March 7th, 2012 No comments

 

SB 484 ensures Virginia women will be given full range of information before abortion

 WASHINGTON – Today, the National Right to Life Committee, the federation of 50 state right-to-life affiliates and more than 3,000 local chapters, applauded Virginia Governor Bob McDonnell and the Virginia state legislature for enactment of SB 484, the ultrasound bill which ensures that women in the Commonwealth are given the full range of information available before undergoing an abortion procedure.  Governor McDonnell signed the bill into law today.

 “We commend Governor McDonnell and the dedicated men and women in the Virginia legislature for seeing this protective legislation enacted into law,” said Carol Tobias, National Right to Life president. “We also applaud the Virginia Society for Human Life for making this law a top priority and their tireless efforts to protect and empower the women of Virginia.”

The new ultrasound law provides mothers an opportunity to view real-time images of their unborn children, and then provides an appropriate waiting period before rushing her through an abortion.
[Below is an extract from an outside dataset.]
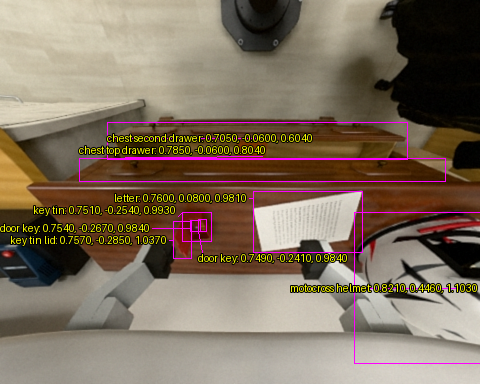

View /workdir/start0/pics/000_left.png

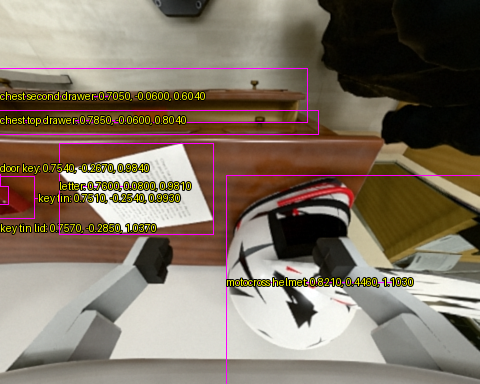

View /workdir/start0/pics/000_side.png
The final version of the bill includes language, urged by Governor McDonnell, which clarifies that only an abdominal ultrasound is necessary to meet the requirements of the law.

During the legislative debate, opponents vilified the ultrasound procedure as “invasive,” even though the National Abortion Federation reports that ultrasounds are already in common use by abortionists to determine the gestational age of the unborn child.  However, the ultrasound screen is often hidden from the mother’s view.

 

“This basic medical information should be provided to women, but because a life-affirming choice takes business away from the abortionist, they will often hide all the facts of abortion and the child’s development from mothers,” observed Mary Spaulding Balch, J.D., National Right to Life director of state legislation. “The outrageous misinformation propagated during the debate on this ultrasound bill exposed the abortion industry’s concern for its financial bottom line at the cost of women’s well-being. The truth is, the abortion industry is afraid to let women simply see the image of their own child.”